METHODS::Human papillomavirus (HPV) type 58 is the third most commonly detected HPV type in cervical cancer among Eastern Asians. Our previous international epidemiological studies revealed that a HPV58E7 natural variant, T20I/G63S (designated as V1), was associated with a higher risk of cervical cancer. We recently showed that V1 possesses a greater ability to immortalise and transform primary cells, as well as degrading pRB more effectively than the prototype and other common variants. In this study, we performed a series of phenotypic and molecular assays using physiologically relevant in vitro and in vivo models to compare the oncogenicity of V1 with that of the prototype and other common natural variants. Through activation of AKT and K-Ras/ERK signalling pathways, V1 consistently showed greater oncogenicity compared with prototype and other variants, as demonstrated by increased cell proliferation, migration and invasion, as well as induction of larger tumours in athymic nude mice. This study complements our previous epidemiological and molecular observations pinpointing the higher oncogenicity of V1 compared with prototype and all other common variants. Since V1 is more commonly found in Eastern Asia, our report provides insight into the design of HPV-screening assays and selection of components for HPV vaccines in this region.IMPORTANCE Epidemiological studies have revealed that a wild type variant of HPV58 carrying an E7 variation, T20I/G63S (V1), is associated with a higher risk of cervical cancer. We previously reported that this increased oncogenicity could be the result of its greater ability to degrade pRB, thereby leading to an increased ability to grow in an anchorage-independent manner.

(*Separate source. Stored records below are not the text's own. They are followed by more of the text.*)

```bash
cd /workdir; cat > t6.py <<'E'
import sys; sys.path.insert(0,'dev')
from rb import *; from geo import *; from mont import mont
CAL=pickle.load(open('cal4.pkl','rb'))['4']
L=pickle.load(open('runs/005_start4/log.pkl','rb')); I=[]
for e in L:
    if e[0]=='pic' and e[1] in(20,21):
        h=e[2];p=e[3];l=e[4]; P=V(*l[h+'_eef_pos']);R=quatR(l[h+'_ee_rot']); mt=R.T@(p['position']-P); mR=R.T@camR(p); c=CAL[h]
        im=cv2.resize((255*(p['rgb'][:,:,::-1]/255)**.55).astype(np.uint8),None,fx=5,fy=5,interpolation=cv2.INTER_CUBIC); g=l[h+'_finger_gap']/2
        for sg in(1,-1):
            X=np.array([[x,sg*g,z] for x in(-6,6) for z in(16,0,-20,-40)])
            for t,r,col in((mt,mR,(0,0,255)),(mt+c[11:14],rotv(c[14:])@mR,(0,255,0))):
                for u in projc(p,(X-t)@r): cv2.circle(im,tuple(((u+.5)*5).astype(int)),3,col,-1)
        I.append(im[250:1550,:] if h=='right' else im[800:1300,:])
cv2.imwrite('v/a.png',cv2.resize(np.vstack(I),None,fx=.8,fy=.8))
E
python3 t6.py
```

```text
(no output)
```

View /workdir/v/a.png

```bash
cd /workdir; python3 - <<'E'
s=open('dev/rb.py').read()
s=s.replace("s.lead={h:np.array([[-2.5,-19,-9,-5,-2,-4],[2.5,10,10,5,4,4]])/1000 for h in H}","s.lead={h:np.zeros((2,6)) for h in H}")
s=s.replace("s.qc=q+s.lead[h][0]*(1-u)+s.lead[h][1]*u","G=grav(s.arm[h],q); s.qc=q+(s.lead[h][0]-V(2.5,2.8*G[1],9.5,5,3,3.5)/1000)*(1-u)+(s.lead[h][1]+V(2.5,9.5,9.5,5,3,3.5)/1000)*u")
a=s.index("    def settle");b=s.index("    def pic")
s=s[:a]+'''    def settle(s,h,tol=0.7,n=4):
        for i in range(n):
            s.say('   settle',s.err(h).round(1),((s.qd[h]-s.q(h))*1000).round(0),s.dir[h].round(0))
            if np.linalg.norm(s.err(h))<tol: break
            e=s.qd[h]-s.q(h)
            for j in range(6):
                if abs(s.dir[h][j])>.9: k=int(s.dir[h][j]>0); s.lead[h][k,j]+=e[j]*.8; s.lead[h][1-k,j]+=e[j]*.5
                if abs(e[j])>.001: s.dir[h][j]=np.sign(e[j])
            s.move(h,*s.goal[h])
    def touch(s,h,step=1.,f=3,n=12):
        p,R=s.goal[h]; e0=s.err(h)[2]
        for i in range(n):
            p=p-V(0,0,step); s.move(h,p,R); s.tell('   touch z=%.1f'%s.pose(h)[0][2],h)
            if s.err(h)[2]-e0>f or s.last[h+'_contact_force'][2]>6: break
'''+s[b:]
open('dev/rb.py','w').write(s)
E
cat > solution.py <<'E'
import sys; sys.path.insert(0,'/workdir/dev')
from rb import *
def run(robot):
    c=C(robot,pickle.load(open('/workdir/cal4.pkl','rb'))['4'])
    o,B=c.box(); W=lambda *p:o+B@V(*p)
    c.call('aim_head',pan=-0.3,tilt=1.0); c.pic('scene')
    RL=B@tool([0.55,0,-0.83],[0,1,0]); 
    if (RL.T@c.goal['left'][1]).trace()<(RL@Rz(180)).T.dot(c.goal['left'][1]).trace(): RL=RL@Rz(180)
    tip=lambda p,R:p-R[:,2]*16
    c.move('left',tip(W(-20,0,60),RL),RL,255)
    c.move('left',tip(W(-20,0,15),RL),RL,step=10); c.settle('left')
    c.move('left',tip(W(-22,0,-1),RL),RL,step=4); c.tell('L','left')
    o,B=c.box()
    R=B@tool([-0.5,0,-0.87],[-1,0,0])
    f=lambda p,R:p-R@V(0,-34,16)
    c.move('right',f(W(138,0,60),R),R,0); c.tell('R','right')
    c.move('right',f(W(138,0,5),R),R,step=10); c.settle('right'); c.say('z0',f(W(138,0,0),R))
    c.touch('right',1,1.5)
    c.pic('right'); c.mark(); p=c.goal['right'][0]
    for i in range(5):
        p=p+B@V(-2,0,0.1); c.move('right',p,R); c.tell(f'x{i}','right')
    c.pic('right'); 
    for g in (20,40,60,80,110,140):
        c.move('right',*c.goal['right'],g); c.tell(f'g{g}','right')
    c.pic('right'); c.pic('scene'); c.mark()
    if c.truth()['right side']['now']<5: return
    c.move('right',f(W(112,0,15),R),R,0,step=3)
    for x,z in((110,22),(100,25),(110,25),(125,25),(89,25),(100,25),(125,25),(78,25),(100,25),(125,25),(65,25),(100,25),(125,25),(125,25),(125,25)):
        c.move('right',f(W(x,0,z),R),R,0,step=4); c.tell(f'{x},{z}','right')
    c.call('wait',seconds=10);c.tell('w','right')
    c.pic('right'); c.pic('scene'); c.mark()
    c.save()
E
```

In addition to this, this report further showed that this HPV variant induced activation of AKT and K-Ras/ERK signalling pathways, thereby, explaining its genuine oncogenicity in promoting cell proliferation, migration, invasion, and formation of tumours, all to a greater extent than prototype HPV58 and other common variants.